Patience is always a virtue when listening to the Dead C. If one takes the time, and listens closely, one begins to find order in the chaos. While the vocals are absent from this record, it is still song oriented, if more abstractly so. It does not totally forgo structure or form like the turn of the century Dead C was exploring. It still has hums and hisses, but they seem to have more intent and not just chance behind them. There is space on this record, along with the rock-ist rawk.
“Empire,” the first jam, is sprawling and barely controlled, like the parking lot of an abandoned mid-west box store or the last stages of the British or Roman Empire. “Empire” is about as straight ahead rock as the Dead C get. The chugging guitars would not be misplaced in a Crazy Horse end-of-the-song train wreck. Robert Yeats’ drumming is solid, structured and tight. The driving guitar sits well with the atonal squawk. Like all empires, it seems to chug along sustainably, until you notice bits of thread beginning to fall off in strands from the composition, like retirement funds in the dying days of American capitalist empire in the 21st century. By the time you notice the shift to atonality, the form is already slowly collapsing, sliding slowly into the sea like the poorly built McMansion beach house in an earthquake zone.
“Federation” comes in with cymbal clangs and reverberated-out space drone. It is over as soon as it finds its own expanse. “Shaft” features some cracked broken beats that could have easily come from the latest dance hit Gate record. The drum loop on this track, though, is thrashy and blown out, while the beats on the Gate record were warm, round and cushy. The drum loop dies out and form terminates.
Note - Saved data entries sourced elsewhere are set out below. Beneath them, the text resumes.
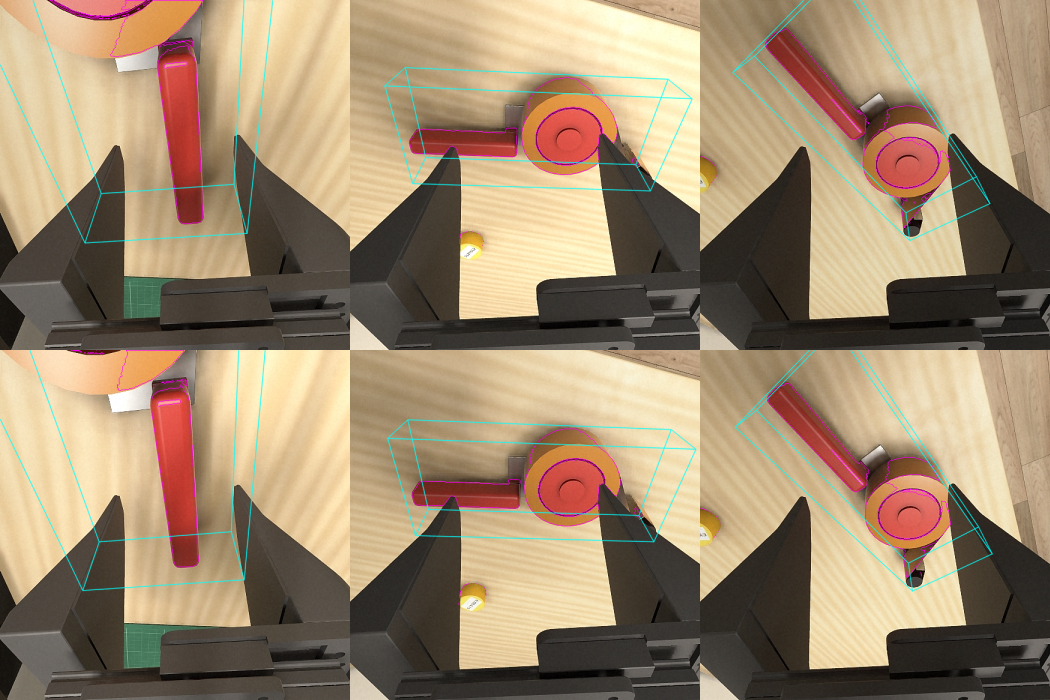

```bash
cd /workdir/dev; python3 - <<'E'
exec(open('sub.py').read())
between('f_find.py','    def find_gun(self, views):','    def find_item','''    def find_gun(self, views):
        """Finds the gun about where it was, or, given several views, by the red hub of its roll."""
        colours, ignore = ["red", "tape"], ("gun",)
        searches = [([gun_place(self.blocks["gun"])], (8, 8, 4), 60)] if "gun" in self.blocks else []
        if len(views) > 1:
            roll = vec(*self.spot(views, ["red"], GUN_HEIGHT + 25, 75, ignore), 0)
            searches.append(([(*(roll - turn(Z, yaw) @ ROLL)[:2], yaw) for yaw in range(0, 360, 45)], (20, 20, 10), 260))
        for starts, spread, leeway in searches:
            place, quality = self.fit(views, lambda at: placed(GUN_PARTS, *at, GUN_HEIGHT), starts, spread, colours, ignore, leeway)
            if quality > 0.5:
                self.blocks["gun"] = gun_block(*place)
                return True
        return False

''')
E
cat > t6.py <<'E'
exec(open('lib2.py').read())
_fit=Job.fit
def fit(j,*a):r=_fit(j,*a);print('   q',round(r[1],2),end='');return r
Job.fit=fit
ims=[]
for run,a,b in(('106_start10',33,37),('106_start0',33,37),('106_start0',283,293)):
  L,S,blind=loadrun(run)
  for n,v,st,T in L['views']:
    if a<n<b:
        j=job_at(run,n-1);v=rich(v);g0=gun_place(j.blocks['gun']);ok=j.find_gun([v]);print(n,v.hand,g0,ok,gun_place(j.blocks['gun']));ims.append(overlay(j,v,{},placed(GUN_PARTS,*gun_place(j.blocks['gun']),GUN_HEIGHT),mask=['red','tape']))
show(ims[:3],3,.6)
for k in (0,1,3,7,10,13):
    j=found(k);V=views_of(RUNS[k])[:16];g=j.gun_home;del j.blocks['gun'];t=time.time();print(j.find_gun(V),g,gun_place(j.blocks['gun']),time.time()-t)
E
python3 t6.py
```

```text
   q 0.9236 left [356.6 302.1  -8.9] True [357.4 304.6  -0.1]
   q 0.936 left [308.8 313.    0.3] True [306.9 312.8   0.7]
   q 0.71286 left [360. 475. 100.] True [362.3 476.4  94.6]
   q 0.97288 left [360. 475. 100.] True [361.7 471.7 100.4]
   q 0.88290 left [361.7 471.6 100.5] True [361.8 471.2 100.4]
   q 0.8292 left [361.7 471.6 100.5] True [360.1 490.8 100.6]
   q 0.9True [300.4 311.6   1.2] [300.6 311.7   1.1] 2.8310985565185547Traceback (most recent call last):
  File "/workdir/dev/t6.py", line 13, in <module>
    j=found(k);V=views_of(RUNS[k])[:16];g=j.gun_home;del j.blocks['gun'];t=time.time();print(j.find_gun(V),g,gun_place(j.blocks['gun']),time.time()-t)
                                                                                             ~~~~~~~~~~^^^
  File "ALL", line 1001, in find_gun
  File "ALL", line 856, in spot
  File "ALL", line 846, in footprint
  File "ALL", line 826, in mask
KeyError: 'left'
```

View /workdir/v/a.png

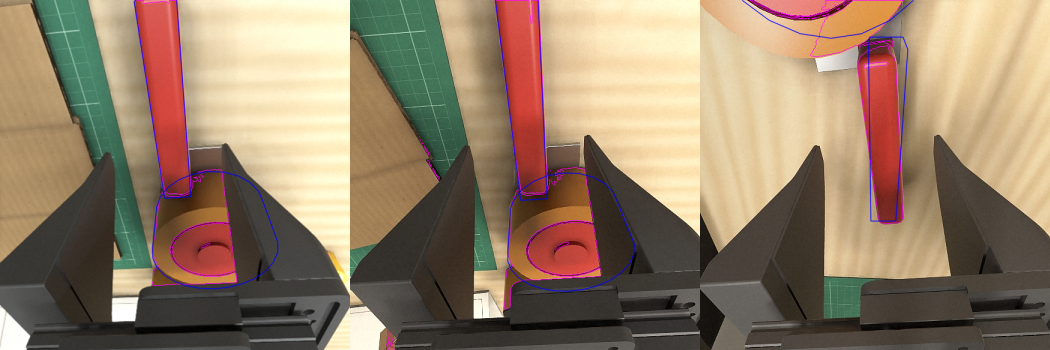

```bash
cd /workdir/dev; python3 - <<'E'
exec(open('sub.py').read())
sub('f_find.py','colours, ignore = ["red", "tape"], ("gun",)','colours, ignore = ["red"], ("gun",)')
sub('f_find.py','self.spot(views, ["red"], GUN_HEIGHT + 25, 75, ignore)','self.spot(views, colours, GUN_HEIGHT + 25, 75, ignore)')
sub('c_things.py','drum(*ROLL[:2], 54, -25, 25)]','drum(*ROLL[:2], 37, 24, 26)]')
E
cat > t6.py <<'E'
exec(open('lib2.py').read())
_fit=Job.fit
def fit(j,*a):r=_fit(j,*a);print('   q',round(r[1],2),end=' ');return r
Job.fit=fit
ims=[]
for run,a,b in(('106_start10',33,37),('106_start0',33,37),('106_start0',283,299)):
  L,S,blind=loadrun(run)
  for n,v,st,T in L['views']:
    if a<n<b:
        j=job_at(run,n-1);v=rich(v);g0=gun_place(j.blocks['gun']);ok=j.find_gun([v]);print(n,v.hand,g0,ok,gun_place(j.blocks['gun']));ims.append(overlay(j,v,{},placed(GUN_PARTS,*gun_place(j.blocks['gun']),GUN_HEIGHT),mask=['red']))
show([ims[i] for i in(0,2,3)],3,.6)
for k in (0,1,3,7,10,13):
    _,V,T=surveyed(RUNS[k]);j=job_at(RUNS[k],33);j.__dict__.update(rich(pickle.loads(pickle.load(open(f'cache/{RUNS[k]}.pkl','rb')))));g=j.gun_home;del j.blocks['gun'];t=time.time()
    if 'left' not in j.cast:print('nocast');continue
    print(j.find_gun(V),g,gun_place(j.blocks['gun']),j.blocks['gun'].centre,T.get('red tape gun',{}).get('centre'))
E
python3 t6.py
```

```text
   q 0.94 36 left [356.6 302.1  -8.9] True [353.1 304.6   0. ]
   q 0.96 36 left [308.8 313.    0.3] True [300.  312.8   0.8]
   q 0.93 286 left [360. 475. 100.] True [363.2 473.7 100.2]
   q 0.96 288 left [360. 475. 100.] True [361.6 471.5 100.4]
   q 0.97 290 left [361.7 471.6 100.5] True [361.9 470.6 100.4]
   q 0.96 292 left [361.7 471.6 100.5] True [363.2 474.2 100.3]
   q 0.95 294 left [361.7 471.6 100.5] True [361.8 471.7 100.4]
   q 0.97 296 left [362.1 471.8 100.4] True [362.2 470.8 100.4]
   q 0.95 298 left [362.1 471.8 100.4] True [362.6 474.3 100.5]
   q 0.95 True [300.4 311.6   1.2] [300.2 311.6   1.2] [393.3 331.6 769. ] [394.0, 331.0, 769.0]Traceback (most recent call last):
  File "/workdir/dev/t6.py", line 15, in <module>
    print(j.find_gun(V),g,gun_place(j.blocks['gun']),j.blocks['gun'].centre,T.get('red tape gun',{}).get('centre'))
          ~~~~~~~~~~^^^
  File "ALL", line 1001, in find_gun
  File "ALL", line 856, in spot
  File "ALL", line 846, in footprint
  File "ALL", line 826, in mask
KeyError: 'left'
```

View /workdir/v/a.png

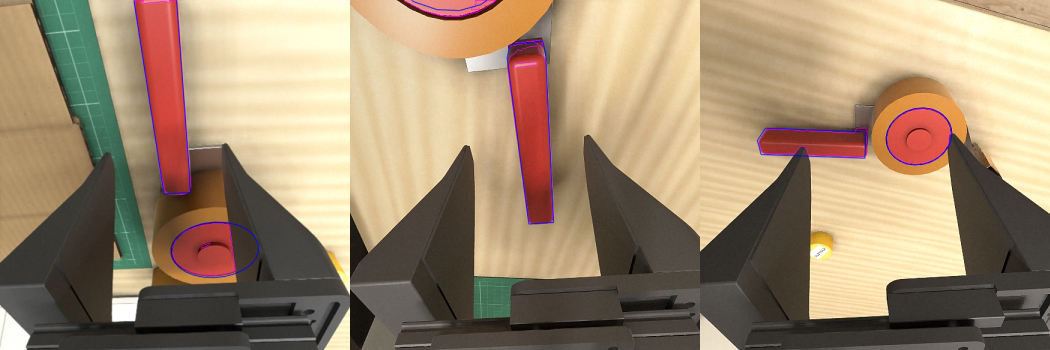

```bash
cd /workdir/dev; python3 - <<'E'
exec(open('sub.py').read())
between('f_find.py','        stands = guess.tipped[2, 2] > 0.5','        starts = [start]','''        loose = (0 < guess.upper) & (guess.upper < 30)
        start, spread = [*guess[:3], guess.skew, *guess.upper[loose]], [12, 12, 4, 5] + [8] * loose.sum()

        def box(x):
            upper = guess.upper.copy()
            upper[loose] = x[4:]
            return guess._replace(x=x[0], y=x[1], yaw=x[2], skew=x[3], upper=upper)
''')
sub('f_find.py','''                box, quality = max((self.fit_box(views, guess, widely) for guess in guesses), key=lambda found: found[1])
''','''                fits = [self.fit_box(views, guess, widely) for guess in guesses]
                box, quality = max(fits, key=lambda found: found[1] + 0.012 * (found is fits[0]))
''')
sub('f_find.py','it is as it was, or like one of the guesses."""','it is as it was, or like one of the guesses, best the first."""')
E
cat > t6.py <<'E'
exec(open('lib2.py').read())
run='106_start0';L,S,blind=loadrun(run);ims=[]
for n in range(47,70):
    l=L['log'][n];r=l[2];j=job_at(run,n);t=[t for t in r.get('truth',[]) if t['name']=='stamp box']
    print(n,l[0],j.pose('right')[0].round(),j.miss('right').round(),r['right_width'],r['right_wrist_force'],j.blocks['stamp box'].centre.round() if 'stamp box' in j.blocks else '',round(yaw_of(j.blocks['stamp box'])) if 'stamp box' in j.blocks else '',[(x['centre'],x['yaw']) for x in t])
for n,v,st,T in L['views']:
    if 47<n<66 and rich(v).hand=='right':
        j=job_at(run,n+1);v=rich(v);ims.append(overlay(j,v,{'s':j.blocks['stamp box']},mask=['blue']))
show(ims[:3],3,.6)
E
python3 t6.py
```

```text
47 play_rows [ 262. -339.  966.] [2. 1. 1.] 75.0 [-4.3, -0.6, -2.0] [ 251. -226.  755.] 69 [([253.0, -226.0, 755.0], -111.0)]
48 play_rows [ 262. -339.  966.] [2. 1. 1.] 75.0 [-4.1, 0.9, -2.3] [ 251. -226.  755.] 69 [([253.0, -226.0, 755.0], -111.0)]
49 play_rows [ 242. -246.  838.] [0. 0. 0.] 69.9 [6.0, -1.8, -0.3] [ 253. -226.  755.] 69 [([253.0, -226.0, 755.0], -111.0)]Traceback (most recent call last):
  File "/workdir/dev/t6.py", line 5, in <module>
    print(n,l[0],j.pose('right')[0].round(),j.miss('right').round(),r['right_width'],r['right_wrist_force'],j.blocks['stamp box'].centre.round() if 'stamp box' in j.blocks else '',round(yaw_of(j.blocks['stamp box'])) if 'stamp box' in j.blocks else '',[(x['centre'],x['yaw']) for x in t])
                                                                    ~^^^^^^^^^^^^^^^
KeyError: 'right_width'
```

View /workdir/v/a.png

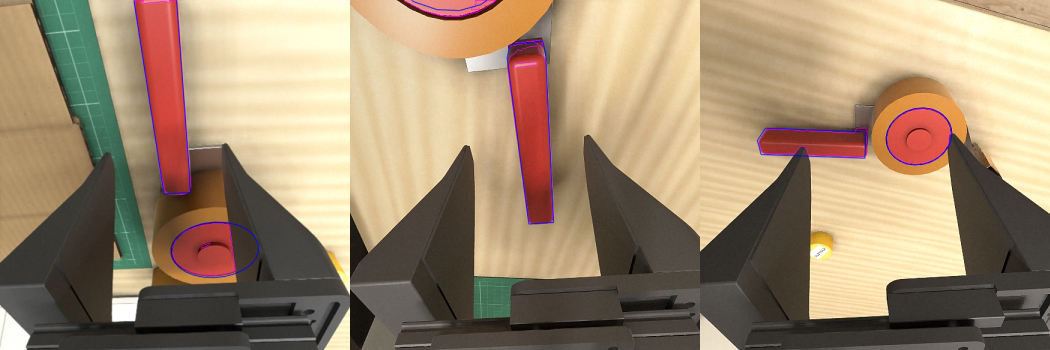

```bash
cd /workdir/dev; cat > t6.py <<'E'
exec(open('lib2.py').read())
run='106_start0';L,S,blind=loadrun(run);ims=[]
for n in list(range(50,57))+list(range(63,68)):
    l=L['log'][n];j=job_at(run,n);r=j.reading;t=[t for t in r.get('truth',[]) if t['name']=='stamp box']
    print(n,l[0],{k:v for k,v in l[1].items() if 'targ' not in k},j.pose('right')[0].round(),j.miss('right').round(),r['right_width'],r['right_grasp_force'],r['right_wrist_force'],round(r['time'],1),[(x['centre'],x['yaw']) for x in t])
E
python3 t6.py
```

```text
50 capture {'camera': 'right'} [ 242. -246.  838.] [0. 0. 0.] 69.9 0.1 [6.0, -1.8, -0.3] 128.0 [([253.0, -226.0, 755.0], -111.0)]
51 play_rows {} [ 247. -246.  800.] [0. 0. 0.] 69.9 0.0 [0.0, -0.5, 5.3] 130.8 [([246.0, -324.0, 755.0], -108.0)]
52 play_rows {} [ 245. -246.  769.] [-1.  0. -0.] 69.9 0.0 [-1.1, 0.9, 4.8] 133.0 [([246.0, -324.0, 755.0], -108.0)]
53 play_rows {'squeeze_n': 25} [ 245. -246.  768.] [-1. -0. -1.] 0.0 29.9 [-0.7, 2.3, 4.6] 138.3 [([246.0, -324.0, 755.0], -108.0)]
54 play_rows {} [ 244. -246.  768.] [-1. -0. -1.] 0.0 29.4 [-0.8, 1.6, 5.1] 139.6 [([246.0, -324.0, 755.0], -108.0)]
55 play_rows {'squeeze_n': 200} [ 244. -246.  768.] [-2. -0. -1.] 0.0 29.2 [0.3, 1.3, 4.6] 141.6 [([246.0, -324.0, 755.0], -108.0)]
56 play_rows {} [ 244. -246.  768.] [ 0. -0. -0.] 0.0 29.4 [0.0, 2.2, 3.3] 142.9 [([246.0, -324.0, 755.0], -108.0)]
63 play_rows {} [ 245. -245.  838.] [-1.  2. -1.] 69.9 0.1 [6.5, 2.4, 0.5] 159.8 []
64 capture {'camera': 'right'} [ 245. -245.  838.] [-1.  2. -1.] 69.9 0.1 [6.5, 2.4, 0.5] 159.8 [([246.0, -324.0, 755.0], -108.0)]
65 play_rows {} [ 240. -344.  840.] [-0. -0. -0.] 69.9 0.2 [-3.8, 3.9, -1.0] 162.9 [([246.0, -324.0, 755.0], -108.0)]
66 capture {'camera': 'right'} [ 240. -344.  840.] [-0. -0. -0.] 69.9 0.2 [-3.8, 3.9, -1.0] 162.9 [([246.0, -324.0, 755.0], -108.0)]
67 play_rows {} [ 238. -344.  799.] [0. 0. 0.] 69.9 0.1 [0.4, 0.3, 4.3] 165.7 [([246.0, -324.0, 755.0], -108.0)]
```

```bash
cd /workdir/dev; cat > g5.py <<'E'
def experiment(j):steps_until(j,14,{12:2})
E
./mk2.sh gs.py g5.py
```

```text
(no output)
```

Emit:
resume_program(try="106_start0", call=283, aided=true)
“South” inhabits a very Bardo Pond spiritual head space. The amp hum sounds of the early 1990s lo-fi, but I think it is deliberate rather than accidental. Space expands in this song, much like the universe is expanding. A simple rattling sub-surface loop provides the barest of tethers to solids before total evaporation. Something squeals, a mistake? It is stopped abruptly. The other guitar slowly strums, while the second guitar goes into an epileptic fit before coming to a very quick haunting halt.